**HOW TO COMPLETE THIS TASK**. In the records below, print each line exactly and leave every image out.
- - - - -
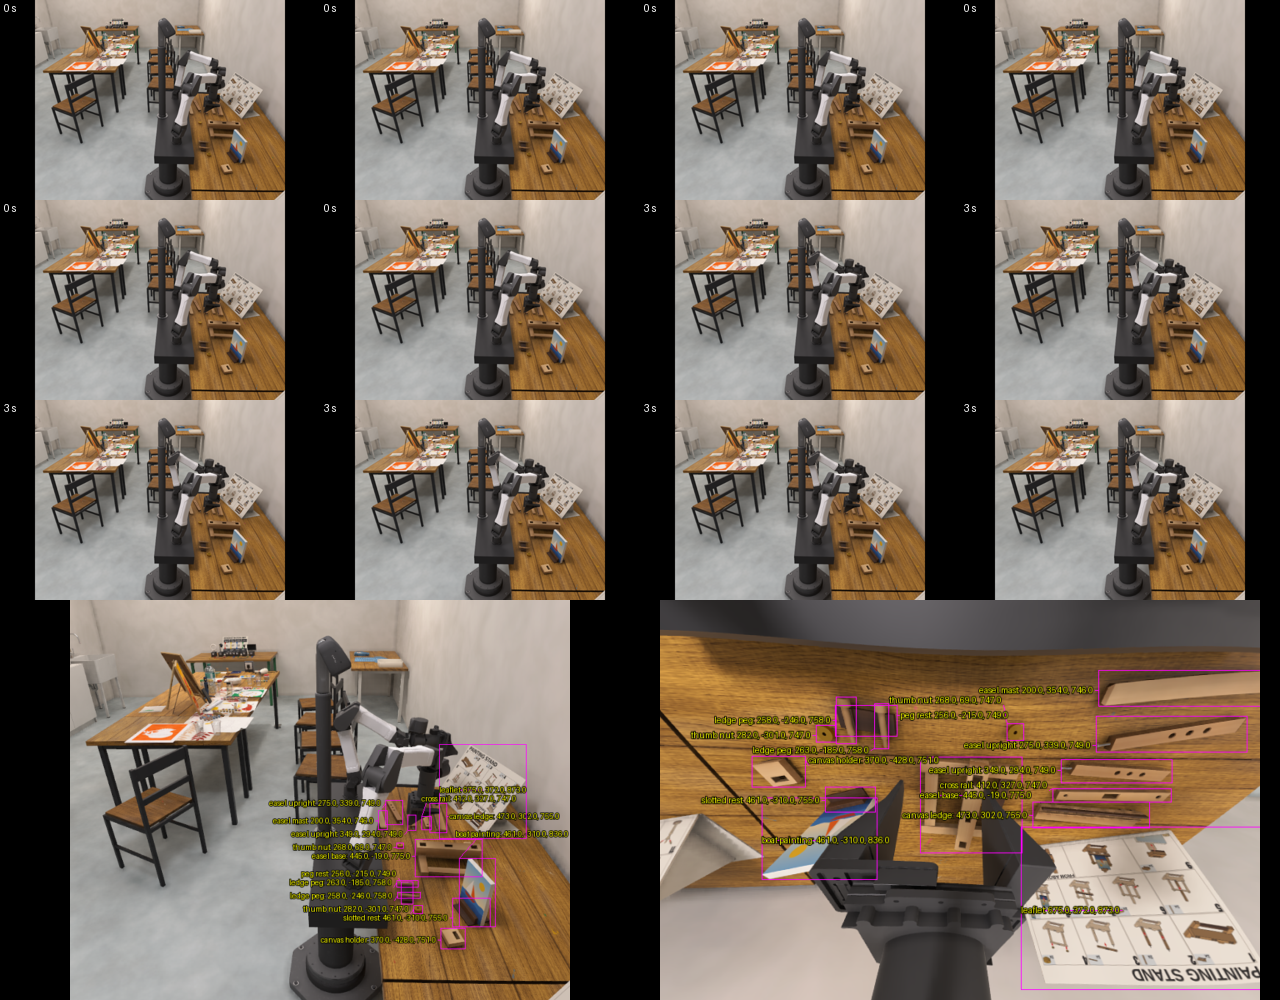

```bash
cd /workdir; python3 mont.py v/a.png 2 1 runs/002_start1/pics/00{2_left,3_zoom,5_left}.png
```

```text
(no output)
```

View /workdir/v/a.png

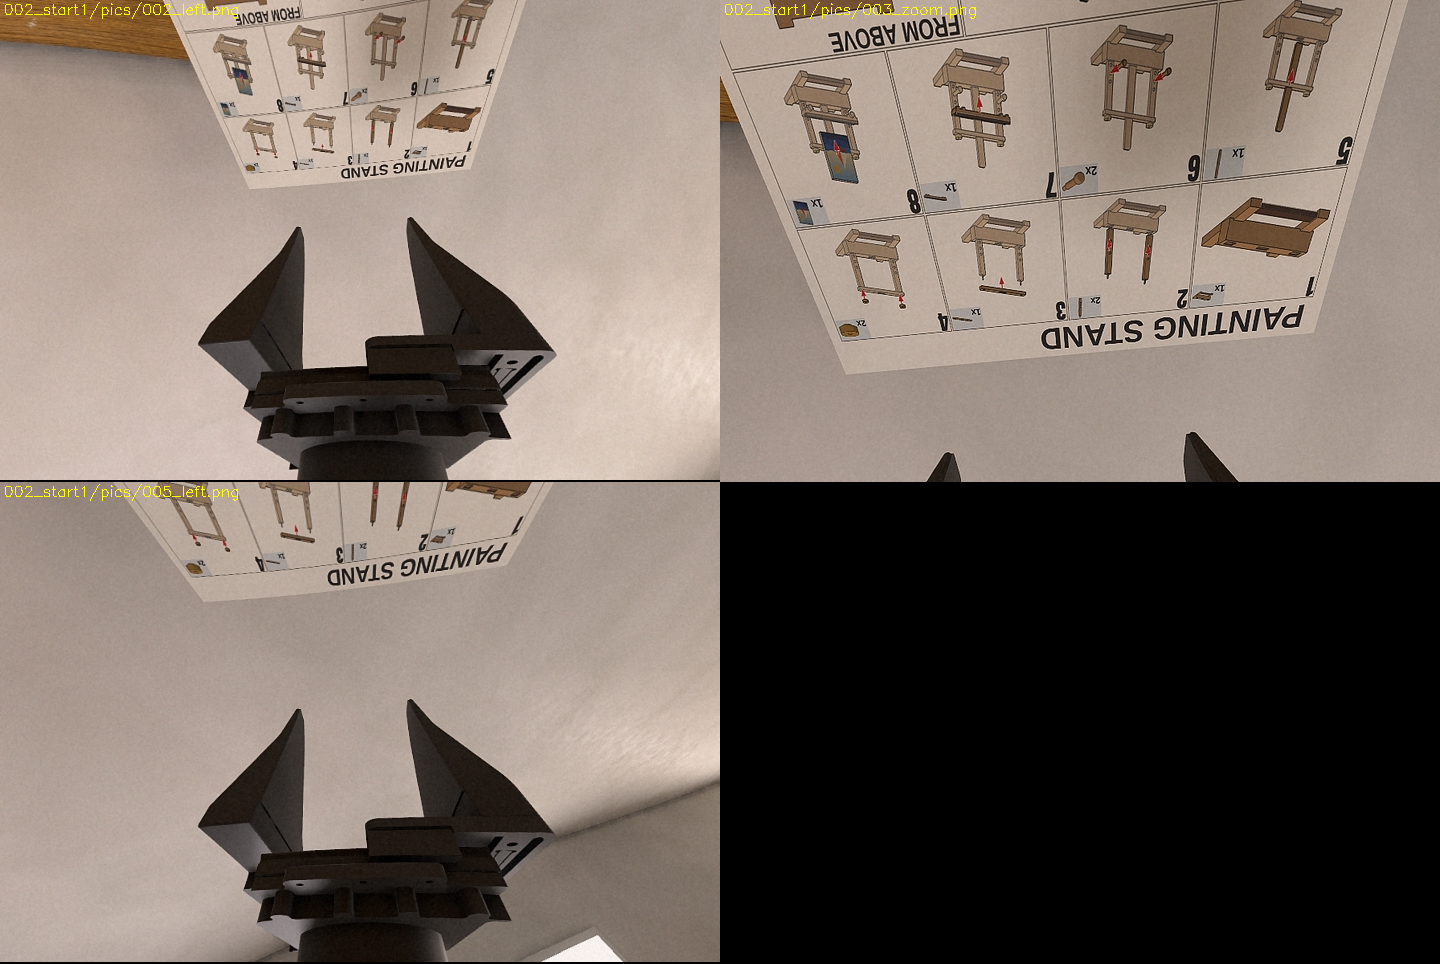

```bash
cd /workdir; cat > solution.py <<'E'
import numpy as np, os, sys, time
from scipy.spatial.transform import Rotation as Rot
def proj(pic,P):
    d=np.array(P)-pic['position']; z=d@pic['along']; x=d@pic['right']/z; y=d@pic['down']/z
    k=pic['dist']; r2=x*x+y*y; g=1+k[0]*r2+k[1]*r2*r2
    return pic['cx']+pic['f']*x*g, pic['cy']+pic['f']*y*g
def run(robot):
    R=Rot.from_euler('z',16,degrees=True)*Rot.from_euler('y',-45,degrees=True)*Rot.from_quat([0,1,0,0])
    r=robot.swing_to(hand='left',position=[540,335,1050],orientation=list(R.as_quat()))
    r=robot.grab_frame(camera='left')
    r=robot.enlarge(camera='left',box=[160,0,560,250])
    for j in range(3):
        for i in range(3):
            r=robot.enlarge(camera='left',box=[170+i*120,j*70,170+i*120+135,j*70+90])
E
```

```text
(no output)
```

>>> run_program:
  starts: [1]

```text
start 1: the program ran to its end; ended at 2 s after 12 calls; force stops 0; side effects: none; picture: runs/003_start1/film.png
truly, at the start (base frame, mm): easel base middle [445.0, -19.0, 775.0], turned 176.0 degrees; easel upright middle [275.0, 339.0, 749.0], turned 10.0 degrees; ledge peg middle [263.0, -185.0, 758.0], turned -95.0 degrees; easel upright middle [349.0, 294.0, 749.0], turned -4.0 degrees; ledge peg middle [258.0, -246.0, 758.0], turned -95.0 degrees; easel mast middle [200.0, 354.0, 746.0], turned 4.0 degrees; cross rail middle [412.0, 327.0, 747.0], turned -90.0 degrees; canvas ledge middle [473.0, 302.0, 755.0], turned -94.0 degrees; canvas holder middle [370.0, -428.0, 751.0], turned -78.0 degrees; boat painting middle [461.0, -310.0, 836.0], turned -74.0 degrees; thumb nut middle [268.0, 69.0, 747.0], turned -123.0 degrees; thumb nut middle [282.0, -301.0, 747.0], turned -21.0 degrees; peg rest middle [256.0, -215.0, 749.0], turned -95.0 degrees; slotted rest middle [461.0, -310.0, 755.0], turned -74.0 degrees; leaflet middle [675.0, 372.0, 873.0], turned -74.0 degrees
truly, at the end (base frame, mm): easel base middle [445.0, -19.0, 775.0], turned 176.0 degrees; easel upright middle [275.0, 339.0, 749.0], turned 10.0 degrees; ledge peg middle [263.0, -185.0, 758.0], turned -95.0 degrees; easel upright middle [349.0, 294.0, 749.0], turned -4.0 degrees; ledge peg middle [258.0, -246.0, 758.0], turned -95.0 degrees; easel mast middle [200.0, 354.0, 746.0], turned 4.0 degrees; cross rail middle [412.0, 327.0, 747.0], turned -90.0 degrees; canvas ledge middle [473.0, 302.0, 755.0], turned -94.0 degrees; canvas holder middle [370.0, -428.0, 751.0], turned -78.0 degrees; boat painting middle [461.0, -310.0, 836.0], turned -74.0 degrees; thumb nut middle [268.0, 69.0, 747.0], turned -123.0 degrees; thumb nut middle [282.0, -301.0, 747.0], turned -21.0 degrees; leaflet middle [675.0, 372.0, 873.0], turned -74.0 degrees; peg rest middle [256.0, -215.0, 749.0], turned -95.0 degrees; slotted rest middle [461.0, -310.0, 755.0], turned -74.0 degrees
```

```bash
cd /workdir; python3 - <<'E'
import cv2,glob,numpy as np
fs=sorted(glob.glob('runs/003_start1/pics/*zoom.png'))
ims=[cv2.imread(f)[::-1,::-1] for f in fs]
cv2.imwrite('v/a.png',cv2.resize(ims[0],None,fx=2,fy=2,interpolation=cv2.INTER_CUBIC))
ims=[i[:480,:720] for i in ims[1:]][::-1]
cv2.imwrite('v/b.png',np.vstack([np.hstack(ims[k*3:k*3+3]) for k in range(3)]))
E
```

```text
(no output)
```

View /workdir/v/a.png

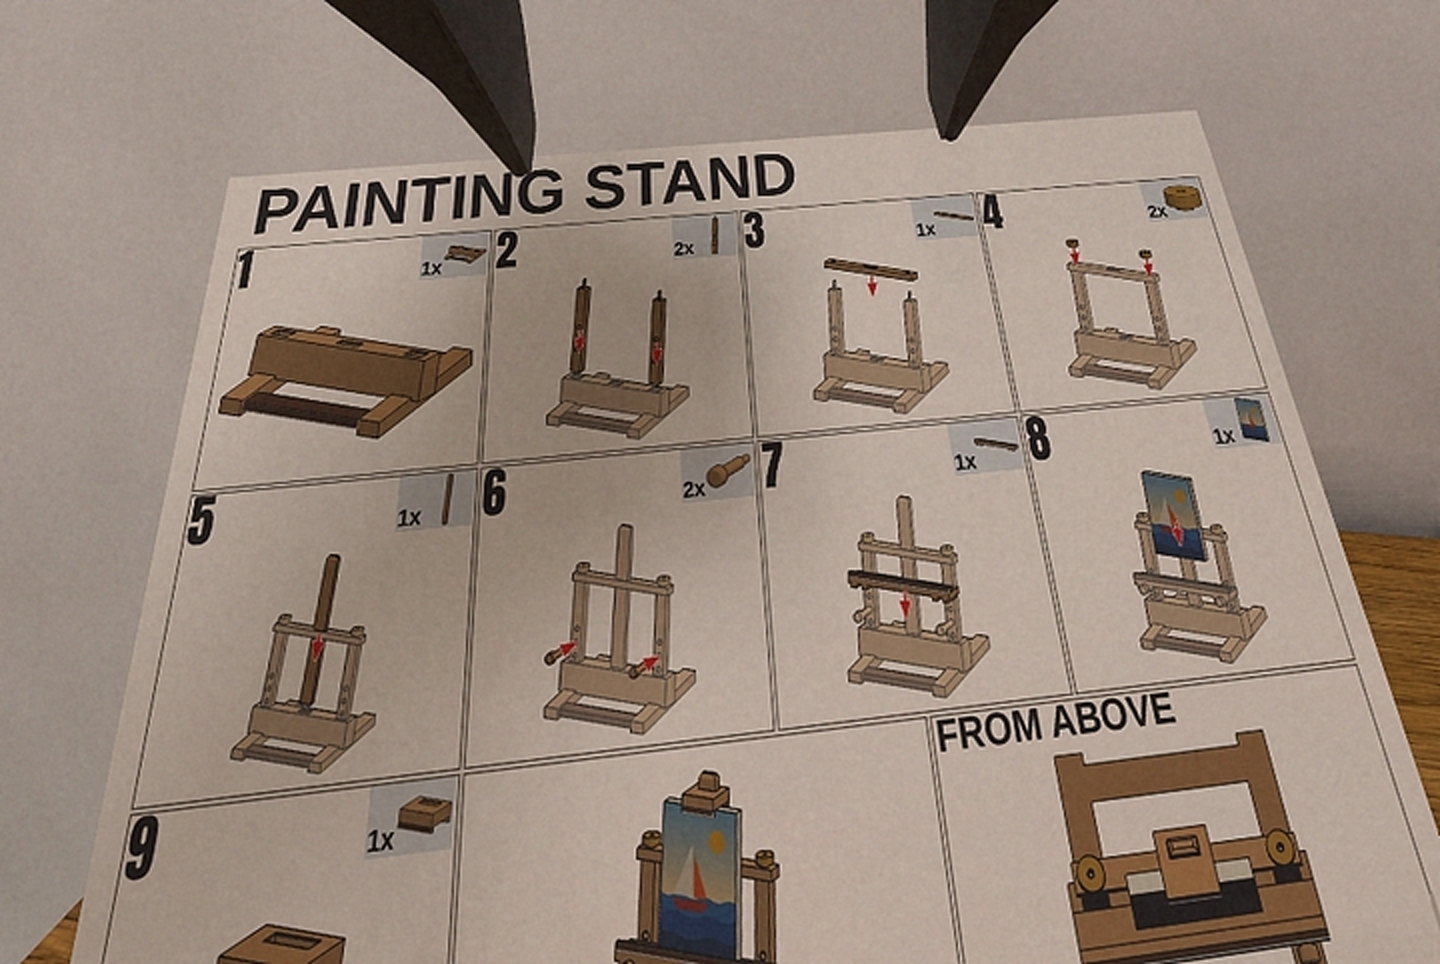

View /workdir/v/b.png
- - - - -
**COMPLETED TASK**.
```bash
cd /workdir; python3 mont.py v/a.png 2 1 runs/002_start1/pics/00{2_left,3_zoom,5_left}.png
```

```text
(no output)
```

View /workdir/v/a.png


```bash
cd /workdir; cat > solution.py <<'E'
import numpy as np, os, sys, time
from scipy.spatial.transform import Rotation as Rot
def proj(pic,P):
    d=np.array(P)-pic['position']; z=d@pic['along']; x=d@pic['right']/z; y=d@pic['down']/z
    k=pic['dist']; r2=x*x+y*y; g=1+k[0]*r2+k[1]*r2*r2
    return pic['cx']+pic['f']*x*g, pic['cy']+pic['f']*y*g
def run(robot):
    R=Rot.from_euler('z',16,degrees=True)*Rot.from_euler('y',-45,degrees=True)*Rot.from_quat([0,1,0,0])
    r=robot.swing_to(hand='left',position=[540,335,1050],orientation=list(R.as_quat()))
    r=robot.grab_frame(camera='left')
    r=robot.enlarge(camera='left',box=[160,0,560,250])
    for j in range(3):
        for i in range(3):
            r=robot.enlarge(camera='left',box=[170+i*120,j*70,170+i*120+135,j*70+90])
E
```

```text
(no output)
```

>>> run_program:
  starts: [1]

```text
start 1: the program ran to its end; ended at 2 s after 12 calls; force stops 0; side effects: none; picture: runs/003_start1/film.png
truly, at the start (base frame, mm): easel base middle [445.0, -19.0, 775.0], turned 176.0 degrees; easel upright middle [275.0, 339.0, 749.0], turned 10.0 degrees; ledge peg middle [263.0, -185.0, 758.0], turned -95.0 degrees; easel upright middle [349.0, 294.0, 749.0], turned -4.0 degrees; ledge peg middle [258.0, -246.0, 758.0], turned -95.0 degrees; easel mast middle [200.0, 354.0, 746.0], turned 4.0 degrees; cross rail middle [412.0, 327.0, 747.0], turned -90.0 degrees; canvas ledge middle [473.0, 302.0, 755.0], turned -94.0 degrees; canvas holder middle [370.0, -428.0, 751.0], turned -78.0 degrees; boat painting middle [461.0, -310.0, 836.0], turned -74.0 degrees; thumb nut middle [268.0, 69.0, 747.0], turned -123.0 degrees; thumb nut middle [282.0, -301.0, 747.0], turned -21.0 degrees; peg rest middle [256.0, -215.0, 749.0], turned -95.0 degrees; slotted rest middle [461.0, -310.0, 755.0], turned -74.0 degrees; leaflet middle [675.0, 372.0, 873.0], turned -74.0 degrees
truly, at the end (base frame, mm): easel base middle [445.0, -19.0, 775.0], turned 176.0 degrees; easel upright middle [275.0, 339.0, 749.0], turned 10.0 degrees; ledge peg middle [263.0, -185.0, 758.0], turned -95.0 degrees; easel upright middle [349.0, 294.0, 749.0], turned -4.0 degrees; ledge peg middle [258.0, -246.0, 758.0], turned -95.0 degrees; easel mast middle [200.0, 354.0, 746.0], turned 4.0 degrees; cross rail middle [412.0, 327.0, 747.0], turned -90.0 degrees; canvas ledge middle [473.0, 302.0, 755.0], turned -94.0 degrees; canvas holder middle [370.0, -428.0, 751.0], turned -78.0 degrees; boat painting middle [461.0, -310.0, 836.0], turned -74.0 degrees; thumb nut middle [268.0, 69.0, 747.0], turned -123.0 degrees; thumb nut middle [282.0, -301.0, 747.0], turned -21.0 degrees; leaflet middle [675.0, 372.0, 873.0], turned -74.0 degrees; peg rest middle [256.0, -215.0, 749.0], turned -95.0 degrees; slotted rest middle [461.0, -310.0, 755.0], turned -74.0 degrees
```

```bash
cd /workdir; python3 - <<'E'
import cv2,glob,numpy as np
fs=sorted(glob.glob('runs/003_start1/pics/*zoom.png'))
ims=[cv2.imread(f)[::-1,::-1] for f in fs]
cv2.imwrite('v/a.png',cv2.resize(ims[0],None,fx=2,fy=2,interpolation=cv2.INTER_CUBIC))
ims=[i[:480,:720] for i in ims[1:]][::-1]
cv2.imwrite('v/b.png',np.vstack([np.hstack(ims[k*3:k*3+3]) for k in range(3)]))
E
```

```text
(no output)
```

View /workdir/v/a.png


View /workdir/v/b.png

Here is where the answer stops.